Мосье Жилль, родом из Женевы, наш преподаватель истории, говорил не слишком приятно, зато писал очень отчетливым и ясным языком и требовал от нас, чтобы мы записывали его лекции, чем приучил нас к быстрому писанию. Все, чему он нас учил, было легко понять и хорошо запоминалось. Он обращал наше внимание на достойных примера людей или их поступки, будь то на поприще искусства, науки или исследований. Так, например, мы знали об Александре Гумбольдте[17] и его приезде в Петербург, знали об исследователе Южного полюса капитане Россе[18] и о фон Хаммеле, взошедшем первым на Монблан. Он приносил нам самые лучшие литографии, чтобы пробудить в нас интерес к дальним странам. Папа назначил его потом заведующим библиотекой и хранителем арсенала в Царском Селе. Ввиду того что у него были также и большие познания в истории оружия. Как ученый он заслужил благодаря своим трудам европейскую славу.
Наш преподаватель английского языка Варранд был истинным другом детей: веселый, склонный всегда нас баловать, всегда готовый дать свой урок в саду, он позволял нам в свободное время делать с ним, что нам было угодно. На все случаи жизни у него были свои поговорки. Он был очень чистенький и аккуратный. Так, например, он каждый раз мыл себе голову перед тем, как выйти на прогулку, и случалось не раз, что, возвратясь, он не мог снять шляпы с головы, оттого что она примерзла. У него, прекрасного отца, все его дети вышли отличными существами и преуспевали на своей службе.

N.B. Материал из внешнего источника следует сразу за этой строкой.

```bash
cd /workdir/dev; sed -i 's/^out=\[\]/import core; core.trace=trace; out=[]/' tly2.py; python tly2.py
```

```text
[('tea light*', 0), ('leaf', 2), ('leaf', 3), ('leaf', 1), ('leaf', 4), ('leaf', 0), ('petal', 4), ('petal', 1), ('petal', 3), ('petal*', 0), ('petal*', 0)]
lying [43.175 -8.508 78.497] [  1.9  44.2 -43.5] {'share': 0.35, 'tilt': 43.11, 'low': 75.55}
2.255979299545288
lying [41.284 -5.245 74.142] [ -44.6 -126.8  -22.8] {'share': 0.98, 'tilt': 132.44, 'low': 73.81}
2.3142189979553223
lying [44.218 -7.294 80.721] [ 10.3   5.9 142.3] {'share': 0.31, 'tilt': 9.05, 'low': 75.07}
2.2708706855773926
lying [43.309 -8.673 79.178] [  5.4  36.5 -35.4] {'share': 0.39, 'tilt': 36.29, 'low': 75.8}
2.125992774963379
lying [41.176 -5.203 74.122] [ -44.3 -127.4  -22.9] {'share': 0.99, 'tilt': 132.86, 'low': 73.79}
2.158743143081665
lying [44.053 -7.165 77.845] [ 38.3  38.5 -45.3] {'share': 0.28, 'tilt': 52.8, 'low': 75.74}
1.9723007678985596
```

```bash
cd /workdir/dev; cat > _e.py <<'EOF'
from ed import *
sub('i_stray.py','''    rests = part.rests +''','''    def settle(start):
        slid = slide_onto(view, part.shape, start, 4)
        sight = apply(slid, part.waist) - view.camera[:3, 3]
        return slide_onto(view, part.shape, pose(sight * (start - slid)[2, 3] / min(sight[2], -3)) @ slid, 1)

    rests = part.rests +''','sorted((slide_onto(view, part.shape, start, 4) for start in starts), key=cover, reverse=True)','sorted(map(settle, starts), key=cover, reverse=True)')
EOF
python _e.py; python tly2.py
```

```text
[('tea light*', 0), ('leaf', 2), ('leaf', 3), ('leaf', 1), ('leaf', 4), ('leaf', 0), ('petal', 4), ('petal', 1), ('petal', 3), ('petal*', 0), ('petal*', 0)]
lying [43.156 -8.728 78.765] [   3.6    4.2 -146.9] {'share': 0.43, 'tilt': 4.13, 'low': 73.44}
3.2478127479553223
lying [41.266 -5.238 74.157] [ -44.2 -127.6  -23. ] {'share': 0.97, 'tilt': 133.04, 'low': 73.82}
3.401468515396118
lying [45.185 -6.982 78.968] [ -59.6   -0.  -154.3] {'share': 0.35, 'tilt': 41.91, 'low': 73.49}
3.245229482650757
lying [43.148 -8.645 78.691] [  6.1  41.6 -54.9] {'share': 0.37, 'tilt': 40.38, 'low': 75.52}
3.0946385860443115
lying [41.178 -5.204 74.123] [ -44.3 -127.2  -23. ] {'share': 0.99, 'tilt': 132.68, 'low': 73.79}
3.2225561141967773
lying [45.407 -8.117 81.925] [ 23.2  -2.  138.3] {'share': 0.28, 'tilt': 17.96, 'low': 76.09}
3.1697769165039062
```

Наш немецкий преподаватель назывался Оёртль. Он был очень независим, но в высшей степени небрежен к своей особе. Еще сегодня я вспоминаю рисунок его вышитых подтяжек. Ногти его были всегда грязны, но система занятий – блестящая. Он постоянно заставлял нас не распускаться и вдалбливал в своевольные головы наши ужасно трудные немецкие фразы, в которых до бесконечности нужно ждать глаголов.
Многому учил он нас по цветным картинкам, что нам нравилось и легче запоминалось. Но потом, когда мы перешли к изучению и чтению примеров из классической литературы, мы примирились с немецким языком. Я пробовала даже писать мой дневник по-немецки, но говорить я научилась только после моего замужества.
Курно – наш преподаватель французского языка – появился у нас, когда мне было пятнадцать лет. Анна Алексеевна в своей постоянной заботе о том, чтобы развязать мне язык, обратилась к нему, знаменитому своей системой преподавания, с просьбой научить меня передать экспромтом мною слышанное или сочиненное. Вскоре он должен был отказаться от этого, уж слишком неспособной я оказалась. Тогда он стал заставлять меня писать, считая, что так я скорее могу добиться успеха. После того как я закончила свое учение у него, мы стали истинными друзьями, и читать и разговаривать с ним стало для меня искренним удовольствием. Я вспоминаю, как однажды Папá вошел ко мне и услышал, что мы читаем «Военная служба и ее значение» Альфреда де Виньи[19]. Он слушал некоторое время очень внимательно, затем взял книгу себе и прочел ее с начала до конца. Мысль о воинском долге, которая была заложена в основу этой книги, настолько захватила его, что он был тронут почти до слез.